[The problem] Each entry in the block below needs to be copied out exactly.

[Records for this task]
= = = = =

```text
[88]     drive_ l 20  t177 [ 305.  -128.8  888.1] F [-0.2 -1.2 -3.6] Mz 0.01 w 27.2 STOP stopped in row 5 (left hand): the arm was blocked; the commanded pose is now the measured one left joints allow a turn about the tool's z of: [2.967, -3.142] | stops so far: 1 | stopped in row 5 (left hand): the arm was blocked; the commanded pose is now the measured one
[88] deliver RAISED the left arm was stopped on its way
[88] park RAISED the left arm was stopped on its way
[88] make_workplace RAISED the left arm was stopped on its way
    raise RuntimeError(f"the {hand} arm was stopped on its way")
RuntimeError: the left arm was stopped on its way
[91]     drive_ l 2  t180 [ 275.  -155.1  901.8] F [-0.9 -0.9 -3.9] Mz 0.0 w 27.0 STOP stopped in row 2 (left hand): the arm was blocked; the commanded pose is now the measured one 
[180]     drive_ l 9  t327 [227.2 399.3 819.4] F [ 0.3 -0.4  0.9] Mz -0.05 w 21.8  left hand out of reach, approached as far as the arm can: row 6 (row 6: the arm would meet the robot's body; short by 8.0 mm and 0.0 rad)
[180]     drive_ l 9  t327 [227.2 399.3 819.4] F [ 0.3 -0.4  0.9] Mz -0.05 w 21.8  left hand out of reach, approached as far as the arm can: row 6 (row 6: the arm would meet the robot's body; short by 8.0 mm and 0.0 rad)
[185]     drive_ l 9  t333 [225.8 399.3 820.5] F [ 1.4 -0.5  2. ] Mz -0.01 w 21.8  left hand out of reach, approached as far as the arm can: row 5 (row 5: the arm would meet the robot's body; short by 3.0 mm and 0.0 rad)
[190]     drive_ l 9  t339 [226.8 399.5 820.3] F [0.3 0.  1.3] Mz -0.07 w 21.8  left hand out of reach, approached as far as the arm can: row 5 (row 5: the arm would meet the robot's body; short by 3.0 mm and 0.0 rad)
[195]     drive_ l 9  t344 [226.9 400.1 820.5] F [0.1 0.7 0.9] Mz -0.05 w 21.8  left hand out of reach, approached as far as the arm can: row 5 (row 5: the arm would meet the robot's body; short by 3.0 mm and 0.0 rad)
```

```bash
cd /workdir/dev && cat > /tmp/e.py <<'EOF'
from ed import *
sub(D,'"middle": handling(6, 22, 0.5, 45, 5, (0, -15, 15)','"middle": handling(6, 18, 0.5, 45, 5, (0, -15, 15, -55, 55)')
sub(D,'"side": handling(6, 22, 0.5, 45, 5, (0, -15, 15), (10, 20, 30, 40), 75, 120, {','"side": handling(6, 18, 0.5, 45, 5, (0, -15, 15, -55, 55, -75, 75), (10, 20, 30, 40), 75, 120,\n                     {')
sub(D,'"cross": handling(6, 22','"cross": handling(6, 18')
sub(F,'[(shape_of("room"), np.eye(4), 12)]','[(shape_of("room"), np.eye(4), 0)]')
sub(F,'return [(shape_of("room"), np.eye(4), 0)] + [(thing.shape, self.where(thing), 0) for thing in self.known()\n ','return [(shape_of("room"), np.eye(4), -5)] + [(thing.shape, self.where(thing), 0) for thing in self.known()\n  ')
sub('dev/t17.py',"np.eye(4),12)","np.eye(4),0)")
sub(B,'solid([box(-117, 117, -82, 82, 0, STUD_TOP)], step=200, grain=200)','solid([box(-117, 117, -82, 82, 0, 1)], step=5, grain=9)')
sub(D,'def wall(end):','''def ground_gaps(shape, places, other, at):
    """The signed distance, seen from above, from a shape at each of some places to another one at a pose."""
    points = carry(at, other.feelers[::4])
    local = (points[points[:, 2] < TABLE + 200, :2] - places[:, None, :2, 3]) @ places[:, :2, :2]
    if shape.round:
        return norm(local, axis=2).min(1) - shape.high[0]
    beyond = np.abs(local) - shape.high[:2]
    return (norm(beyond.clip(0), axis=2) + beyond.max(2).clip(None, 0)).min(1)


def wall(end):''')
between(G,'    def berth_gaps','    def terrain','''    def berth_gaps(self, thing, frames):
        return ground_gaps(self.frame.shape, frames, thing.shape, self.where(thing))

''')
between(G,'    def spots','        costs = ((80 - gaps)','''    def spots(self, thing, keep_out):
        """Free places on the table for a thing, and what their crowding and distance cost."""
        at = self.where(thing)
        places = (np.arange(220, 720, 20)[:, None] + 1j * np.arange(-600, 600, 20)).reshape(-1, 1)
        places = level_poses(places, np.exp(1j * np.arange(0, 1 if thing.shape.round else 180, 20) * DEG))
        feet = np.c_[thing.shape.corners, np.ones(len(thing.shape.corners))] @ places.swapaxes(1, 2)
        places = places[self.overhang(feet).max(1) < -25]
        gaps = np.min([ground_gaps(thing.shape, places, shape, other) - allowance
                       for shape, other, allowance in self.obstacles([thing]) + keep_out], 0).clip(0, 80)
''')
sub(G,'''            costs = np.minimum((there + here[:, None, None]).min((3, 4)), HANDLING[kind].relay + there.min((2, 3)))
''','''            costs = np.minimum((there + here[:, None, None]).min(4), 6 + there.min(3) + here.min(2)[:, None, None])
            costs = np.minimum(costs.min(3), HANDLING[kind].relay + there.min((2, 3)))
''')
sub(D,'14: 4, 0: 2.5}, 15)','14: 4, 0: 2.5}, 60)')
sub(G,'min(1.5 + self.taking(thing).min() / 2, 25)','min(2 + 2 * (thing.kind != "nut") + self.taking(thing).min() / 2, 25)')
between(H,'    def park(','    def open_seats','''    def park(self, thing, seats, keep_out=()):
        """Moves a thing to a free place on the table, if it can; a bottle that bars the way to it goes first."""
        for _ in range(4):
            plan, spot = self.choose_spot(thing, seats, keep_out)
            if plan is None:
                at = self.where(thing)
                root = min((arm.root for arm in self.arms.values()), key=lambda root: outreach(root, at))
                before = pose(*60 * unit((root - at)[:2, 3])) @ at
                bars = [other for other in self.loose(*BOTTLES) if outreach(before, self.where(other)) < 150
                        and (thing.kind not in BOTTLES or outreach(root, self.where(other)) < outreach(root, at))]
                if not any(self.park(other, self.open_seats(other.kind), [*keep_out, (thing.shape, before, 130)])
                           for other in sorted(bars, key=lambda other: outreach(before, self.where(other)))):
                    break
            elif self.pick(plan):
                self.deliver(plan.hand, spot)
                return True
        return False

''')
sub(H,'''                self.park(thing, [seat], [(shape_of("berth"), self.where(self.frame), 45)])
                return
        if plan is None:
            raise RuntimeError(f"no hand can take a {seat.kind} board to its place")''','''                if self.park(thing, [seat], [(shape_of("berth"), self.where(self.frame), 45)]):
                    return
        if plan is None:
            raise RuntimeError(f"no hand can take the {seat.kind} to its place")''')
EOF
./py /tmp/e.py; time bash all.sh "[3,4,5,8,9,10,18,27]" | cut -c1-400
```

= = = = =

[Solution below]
```text
[88]     drive_ l 20  t177 [ 305.  -128.8  888.1] F [-0.2 -1.2 -3.6] Mz 0.01 w 27.2 STOP stopped in row 5 (left hand): the arm was blocked; the commanded pose is now the measured one left joints allow a turn about the tool's z of: [2.967, -3.142] | stops so far: 1 | stopped in row 5 (left hand): the arm was blocked; the commanded pose is now the measured one
[88] deliver RAISED the left arm was stopped on its way
[88] park RAISED the left arm was stopped on its way
[88] make_workplace RAISED the left arm was stopped on its way
    raise RuntimeError(f"the {hand} arm was stopped on its way")
RuntimeError: the left arm was stopped on its way
[91]     drive_ l 2  t180 [ 275.  -155.1  901.8] F [-0.9 -0.9 -3.9] Mz 0.0 w 27.0 STOP stopped in row 2 (left hand): the arm was blocked; the commanded pose is now the measured one 
[180]     drive_ l 9  t327 [227.2 399.3 819.4] F [ 0.3 -0.4  0.9] Mz -0.05 w 21.8  left hand out of reach, approached as far as the arm can: row 6 (row 6: the arm would meet the robot's body; short by 8.0 mm and 0.0 rad)
[180]     drive_ l 9  t327 [227.2 399.3 819.4] F [ 0.3 -0.4  0.9] Mz -0.05 w 21.8  left hand out of reach, approached as far as the arm can: row 6 (row 6: the arm would meet the robot's body; short by 8.0 mm and 0.0 rad)
[185]     drive_ l 9  t333 [225.8 399.3 820.5] F [ 1.4 -0.5  2. ] Mz -0.01 w 21.8  left hand out of reach, approached as far as the arm can: row 5 (row 5: the arm would meet the robot's body; short by 3.0 mm and 0.0 rad)
[190]     drive_ l 9  t339 [226.8 399.5 820.3] F [0.3 0.  1.3] Mz -0.07 w 21.8  left hand out of reach, approached as far as the arm can: row 5 (row 5: the arm would meet the robot's body; short by 3.0 mm and 0.0 rad)
[195]     drive_ l 9  t344 [226.9 400.1 820.5] F [0.1 0.7 0.9] Mz -0.05 w 21.8  left hand out of reach, approached as far as the arm can: row 5 (row 5: the arm would meet the robot's body; short by 3.0 mm and 0.0 rad)
```

```bash
cd /workdir/dev && cat > /tmp/e.py <<'EOF'
from ed import *
sub(D,'"middle": handling(6, 22, 0.5, 45, 5, (0, -15, 15)','"middle": handling(6, 18, 0.5, 45, 5, (0, -15, 15, -55, 55)')
sub(D,'"side": handling(6, 22, 0.5, 45, 5, (0, -15, 15), (10, 20, 30, 40), 75, 120, {','"side": handling(6, 18, 0.5, 45, 5, (0, -15, 15, -55, 55, -75, 75), (10, 20, 30, 40), 75, 120,\n                     {')
sub(D,'"cross": handling(6, 22','"cross": handling(6, 18')
sub(F,'[(shape_of("room"), np.eye(4), 12)]','[(shape_of("room"), np.eye(4), 0)]')
sub(F,'return [(shape_of("room"), np.eye(4), 0)] + [(thing.shape, self.where(thing), 0) for thing in self.known()\n ','return [(shape_of("room"), np.eye(4), -5)] + [(thing.shape, self.where(thing), 0) for thing in self.known()\n  ')
sub('dev/t17.py',"np.eye(4),12)","np.eye(4),0)")
sub(B,'solid([box(-117, 117, -82, 82, 0, STUD_TOP)], step=200, grain=200)','solid([box(-117, 117, -82, 82, 0, 1)], step=5, grain=9)')
sub(D,'def wall(end):','''def ground_gaps(shape, places, other, at):
    """The signed distance, seen from above, from a shape at each of some places to another one at a pose."""
    points = carry(at, other.feelers[::4])
    local = (points[points[:, 2] < TABLE + 200, :2] - places[:, None, :2, 3]) @ places[:, :2, :2]
    if shape.round:
        return norm(local, axis=2).min(1) - shape.high[0]
    beyond = np.abs(local) - shape.high[:2]
    return (norm(beyond.clip(0), axis=2) + beyond.max(2).clip(None, 0)).min(1)


def wall(end):''')
between(G,'    def berth_gaps','    def terrain','''    def berth_gaps(self, thing, frames):
        return ground_gaps(self.frame.shape, frames, thing.shape, self.where(thing))

''')
between(G,'    def spots','        costs = ((80 - gaps)','''    def spots(self, thing, keep_out):
        """Free places on the table for a thing, and what their crowding and distance cost."""
        at = self.where(thing)
        places = (np.arange(220, 720, 20)[:, None] + 1j * np.arange(-600, 600, 20)).reshape(-1, 1)
        places = level_poses(places, np.exp(1j * np.arange(0, 1 if thing.shape.round else 180, 20) * DEG))
        feet = np.c_[thing.shape.corners, np.ones(len(thing.shape.corners))] @ places.swapaxes(1, 2)
        places = places[self.overhang(feet).max(1) < -25]
        gaps = np.min([ground_gaps(thing.shape, places, shape, other) - allowance
                       for shape, other, allowance in self.obstacles([thing]) + keep_out], 0).clip(0, 80)
''')
sub(G,'''            costs = np.minimum((there + here[:, None, None]).min((3, 4)), HANDLING[kind].relay + there.min((2, 3)))
''','''            costs = np.minimum((there + here[:, None, None]).min(4), 6 + there.min(3) + here.min(2)[:, None, None])
            costs = np.minimum(costs.min(3), HANDLING[kind].relay + there.min((2, 3)))
''')
sub(D,'14: 4, 0: 2.5}, 15)','14: 4, 0: 2.5}, 60)')
sub(G,'min(1.5 + self.taking(thing).min() / 2, 25)','min(2 + 2 * (thing.kind != "nut") + self.taking(thing).min() / 2, 25)')
between(H,'    def park(','    def open_seats','''    def park(self, thing, seats, keep_out=()):
        """Moves a thing to a free place on the table, if it can; a bottle that bars the way to it goes first."""
        for _ in range(4):
            plan, spot = self.choose_spot(thing, seats, keep_out)
            if plan is None:
                at = self.where(thing)
                root = min((arm.root for arm in self.arms.values()), key=lambda root: outreach(root, at))
                before = pose(*60 * unit((root - at)[:2, 3])) @ at
                bars = [other for other in self.loose(*BOTTLES) if outreach(before, self.where(other)) < 150
                        and (thing.kind not in BOTTLES or outreach(root, self.where(other)) < outreach(root, at))]
                if not any(self.park(other, self.open_seats(other.kind), [*keep_out, (thing.shape, before, 130)])
                           for other in sorted(bars, key=lambda other: outreach(before, self.where(other)))):
                    break
            elif self.pick(plan):
                self.deliver(plan.hand, spot)
                return True
        return False

''')
sub(H,'''                self.park(thing, [seat], [(shape_of("berth"), self.where(self.frame), 45)])
                return
        if plan is None:
            raise RuntimeError(f"no hand can take a {seat.kind} board to its place")''','''                if self.park(thing, [seat], [(shape_of("berth"), self.where(self.frame), 45)]):
                    return
        if plan is None:
            raise RuntimeError(f"no hand can take the {seat.kind} to its place")''')
EOF
./py /tmp/e.py; time bash all.sh "[3,4,5,8,9,10,18,27]" | cut -c1-400
```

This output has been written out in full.